The first limitation, data on ITN access and other variables are self-reported, which may introduce recall or social desirability bias. The second limitation of the study does not account for cultural beliefs or behaviors that may influence ITN use, such as misconceptions about malaria or preferences for alternative prevention methods. The third limitation countries not included in the DHS surveys are excluded, which may limit the generalizability of the findings. The fourth limitation DHS data may not reflect recent changes in ITN distribution programs or malaria prevention efforts due to the inclusion of old DHS data. The fifth limitation of the study not account for health facility proximity, potential confounders, such as political instability or climate factors, which could influence ITN access. The sixth limitation is that the study could not assess temporal relationships due to the cross-sectional.
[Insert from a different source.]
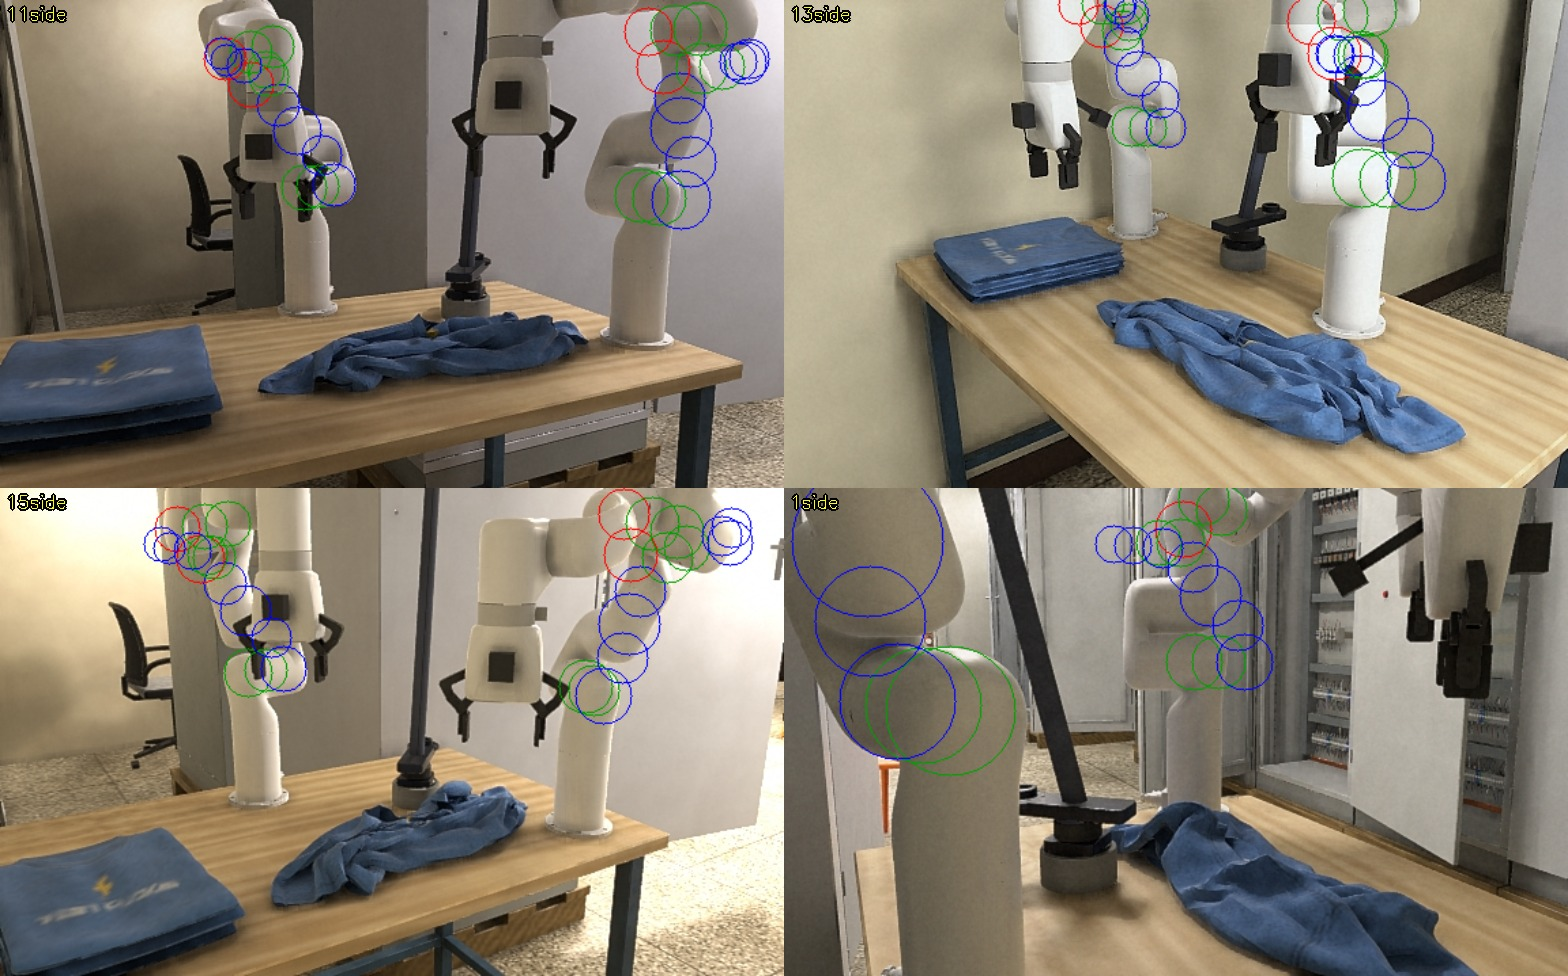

Recommendations for future research

Incorporate qualitative methods to explore cultural, behavioral, and health system factors influencing ITN use. Include metrics on ITN usage and adequacy, not just ownership, to better assess the effectiveness of distribution programs. Involve community leaders and members in ITN distribution and education campaigns to address cultural barriers and increase acceptance. Use geospatial data to identify hotspots of low ITN access and target interventions more effectively.

Conclusion

Addressing these disparities requires a multifaceted approach, including strengthening distribution networks, increasing funding for free or subsidized ITN programs, and improving public health education campaigns. The study emphasizes the multifaceted nature of ITN access in Sub-Saharan Africa, influenced by both individual and community-level factors. Addressing these determinants requires a holistic approach that combines education, economic development, and targeted public health interventions to improve access and reduce malaria burden in the region. This will not only help reduce the prevalence of malaria but also align with broader global health goals for equitable healthcare access in Sub-Saharan Africa.

Data Availability

This finding used a publicly available demographic health survey dataset found online after permission from the Data Archivist of the Demographic and Health Surveys (DHS). It can be accessed by the following website. https://dhsprogram.com/data/dataset_admin/login_main.cfm?CFID=10818526&CFTOKEN=c131014a480fe56-4E0C6B7F-F551-E6B2-50.

Funding Statement

The author(s) received no specific funding for this work.